In small communities where the opportunities are infrequent for theater, for social diversion of various kinds, the woman’s club is of the greatest help. It serves at once to focus and distribute all the better social and intellectual interests of the neighborhood. It may be a means of lifting a whole community to a livelier and more interesting social and intellectual level.
HELPING IN LEGISLATION
Many women’s clubs become important factors in municipal legislation along the lines most amenable to feminine influence. Through such clubs women have helped to solve educational questions, have influenced public sentiment in the direction of cleaning and beautifying the streets, and in many other ways have helped to promote law and order. The literary club is, however, the form most often taken by feminine organizations.

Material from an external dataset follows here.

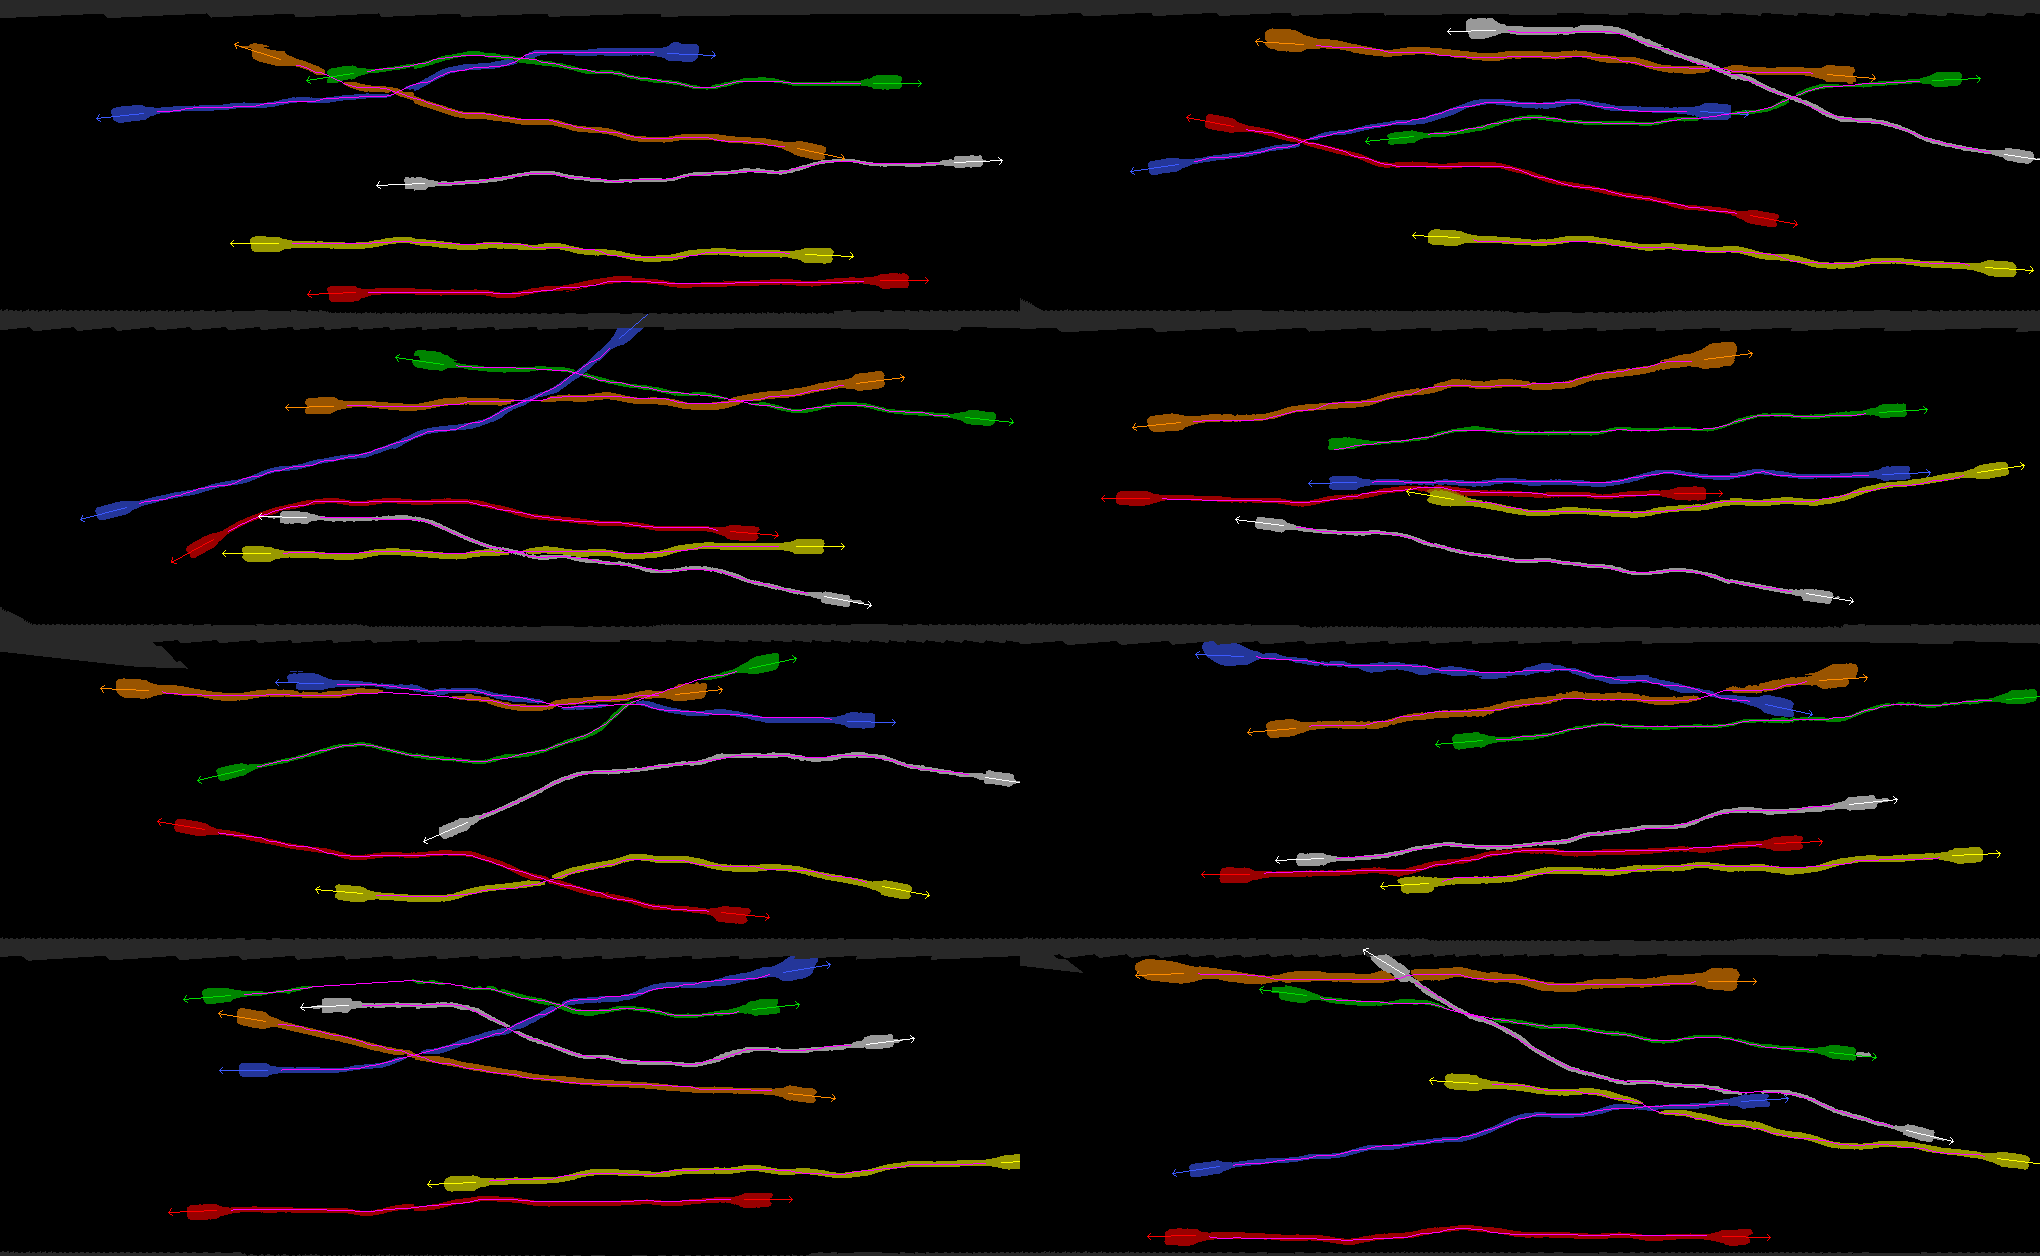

The formation of a literary club is not a difficult matter, though the amount of red tape with which it is sometimes covered up makes the project seem formidable. The woman most interested in the organization of such a club should call a meeting at her house of those she thinks most likely to enter into the scheme with energy and profit. A perusal of Robert’s Rules of Order or of any other good manual of parliamentary law, will show how such a meeting should be conducted, how officers should be elected and a constitution adopted. It may be said in this connection that there are few matters harder for a woman to digest gracefully than a knowledge of parliamentary usages. Such knowledge is for use only, not for display. To make a show of it is like using a kitchen utensil for a drawing-room ornament. Many women seem to regard the rules governing societies as important in themselves. They are only important as the knowledge and use of them quickens the business proceedings leading up to the real purpose of the organization. Business in a woman’s club, founded for study and improvement, is only a means to an end. It is disastrous to consider it otherwise.
MAKING OUT THE PROGRAM
The membership having been decided upon, the officers selected and constitution adopted, the next and most important thing in a literary club is to make out the program. For this purpose an executive committee of three or more is appointed by the president or elected by the club. Sometimes this committee makes out the entire program, merely notifying each member of the part she is expected to take in its performance. Sometimes the members are consulted as to what subjects they prefer. The more arbitrary method is often necessary in order to procure unity of design in the program. If, for instance, the program for the day includes two papers and a discussion following, the subjects considered should be related, so as to make some sort of harmony. If each member is allowed to choose her subject, regardless of anything but her own desire, small pleasure or profit follows. In some clubs the executive committee sends out cards to the members, asking for suggestions, accepts the best of these, and, when possible, assigns the topics preferred.
ASSIGNING THE TOPICS
If the first mentioned and more arbitrary method is followed, the committee should be careful to select subjects according to the persons for whom they are designed. Mrs. Brown, who loves poetry, but knows nothing of science, should not be asked to handle the wonders of electricity in the twentieth century; and Mrs. White, who has a delicious touch in narrating personal experiences, but knows little of continental fiction, would better be asked to write a paper on her summer vacation than one on the great Russian novelists, Turgenieff and Tolstoi. Of course, the practise for Mrs. Brown and Mrs. White, in considering subjects opposed to their knowledge and taste, might be salutary for them, but it might also send the other members of the club to sleep. And the ambition of the executive committee should be to avoid as much dulness as possible in the atmosphere it partly creates.
Whether the program shall be miscellaneous in character, or shall be devoted to progressive study in one direction, is a question to be considered by the committee. If the club is small, compact in spirit, and on improvement bent, the study of some one period, author or movement is often most advantageous. If the club is large, and entertainment is largely the motive for meeting, a program that varies to meet the various demands of the membership is better.